Maria terkesiap dingin, dia hanya bisa menunduk dan terdiam.
"Bagaimana kami mengajarimu supaya kau bisa menjadi seorang lady, Maria !" tegur papa.
Grand duke Herman melepaskan tali ikat pinggangnya dan dia berniat akan mencambuk Maria.
Ketika tangan Grand duke Herman terangkat naik, Rexton beranjak dari tempatnya duduk lalu melangkah maju.
"Silahkan pukul saya saja karena saya lah yang meminta pada Maria sebagai pasangan saya, Grand duke Herman !" kata Rexton gagah.
Sorot mata Rexton dan Grand duke Herman saling beradu tajam, mereka berpandangan serius.
Grand duke Herman menggertakkan giginya, wajahnya memanas menahan emosinya sedangkan tangannya yang memegang tali ikat pinggang bergetar kuat.
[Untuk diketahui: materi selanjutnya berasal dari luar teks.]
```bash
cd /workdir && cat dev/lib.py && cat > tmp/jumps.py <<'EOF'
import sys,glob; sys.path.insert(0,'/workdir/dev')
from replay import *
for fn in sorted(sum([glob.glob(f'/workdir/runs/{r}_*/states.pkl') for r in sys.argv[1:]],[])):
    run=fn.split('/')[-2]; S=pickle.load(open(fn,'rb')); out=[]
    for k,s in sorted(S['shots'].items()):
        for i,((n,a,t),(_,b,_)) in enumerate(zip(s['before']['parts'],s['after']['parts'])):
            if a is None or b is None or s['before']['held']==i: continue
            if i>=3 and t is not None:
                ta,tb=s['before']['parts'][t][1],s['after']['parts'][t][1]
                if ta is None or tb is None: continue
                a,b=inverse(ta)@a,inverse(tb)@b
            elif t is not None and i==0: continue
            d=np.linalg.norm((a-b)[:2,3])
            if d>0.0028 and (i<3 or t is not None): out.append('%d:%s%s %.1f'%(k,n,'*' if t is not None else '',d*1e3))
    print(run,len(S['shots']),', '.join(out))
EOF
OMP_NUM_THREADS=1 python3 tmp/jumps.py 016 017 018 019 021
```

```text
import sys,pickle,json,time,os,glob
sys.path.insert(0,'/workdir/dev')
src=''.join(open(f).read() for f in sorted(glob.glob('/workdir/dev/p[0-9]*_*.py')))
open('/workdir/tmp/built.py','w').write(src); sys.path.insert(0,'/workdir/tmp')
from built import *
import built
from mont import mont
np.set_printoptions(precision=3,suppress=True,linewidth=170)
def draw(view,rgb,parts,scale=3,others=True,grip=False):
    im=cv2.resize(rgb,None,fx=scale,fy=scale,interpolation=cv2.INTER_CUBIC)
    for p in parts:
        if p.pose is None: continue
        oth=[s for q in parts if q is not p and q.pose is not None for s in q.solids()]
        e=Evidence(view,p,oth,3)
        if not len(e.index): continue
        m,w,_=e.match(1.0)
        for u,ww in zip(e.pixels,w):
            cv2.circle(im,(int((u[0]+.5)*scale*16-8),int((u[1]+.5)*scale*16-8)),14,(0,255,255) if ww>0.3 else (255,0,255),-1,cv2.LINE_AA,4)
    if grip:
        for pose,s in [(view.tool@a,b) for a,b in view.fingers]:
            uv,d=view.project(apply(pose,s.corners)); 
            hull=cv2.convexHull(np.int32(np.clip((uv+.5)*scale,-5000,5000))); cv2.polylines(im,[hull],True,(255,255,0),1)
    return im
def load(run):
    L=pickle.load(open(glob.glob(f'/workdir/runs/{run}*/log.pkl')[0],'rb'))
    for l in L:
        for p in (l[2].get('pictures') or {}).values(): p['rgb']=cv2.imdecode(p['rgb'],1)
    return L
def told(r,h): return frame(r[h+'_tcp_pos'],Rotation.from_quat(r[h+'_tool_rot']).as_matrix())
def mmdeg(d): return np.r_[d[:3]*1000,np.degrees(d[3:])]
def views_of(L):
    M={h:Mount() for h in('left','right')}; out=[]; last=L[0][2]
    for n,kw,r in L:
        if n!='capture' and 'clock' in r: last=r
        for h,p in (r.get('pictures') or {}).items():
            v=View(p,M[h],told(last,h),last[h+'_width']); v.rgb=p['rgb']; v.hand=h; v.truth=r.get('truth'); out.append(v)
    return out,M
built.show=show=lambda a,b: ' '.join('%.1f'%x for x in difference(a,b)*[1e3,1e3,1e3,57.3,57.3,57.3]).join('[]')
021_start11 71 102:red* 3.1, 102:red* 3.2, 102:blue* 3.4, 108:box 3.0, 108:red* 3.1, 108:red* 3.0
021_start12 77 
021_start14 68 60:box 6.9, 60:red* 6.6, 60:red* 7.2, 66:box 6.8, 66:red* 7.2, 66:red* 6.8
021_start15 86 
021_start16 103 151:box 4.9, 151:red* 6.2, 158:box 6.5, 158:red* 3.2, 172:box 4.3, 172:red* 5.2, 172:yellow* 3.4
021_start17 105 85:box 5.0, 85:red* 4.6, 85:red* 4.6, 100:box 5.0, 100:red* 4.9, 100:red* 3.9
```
Tiba-tiba Matthijs berlari mendekat ke arah papanya, dirangkulnya pinggang Grand duke Herman erat-erat.
"Tolong, jangan sakiti Maria, papa !" ucap Matthijs.
Seketika suasana di ruangan rumah dinas Grand duke Herman terasa sunyi sekali, berubah tegang serta memanas dan udara sejuk yang selalu berhembus di wilayah gemente tak terasa lagi oleh semua orang yang ada di kediaman dinas saat ini.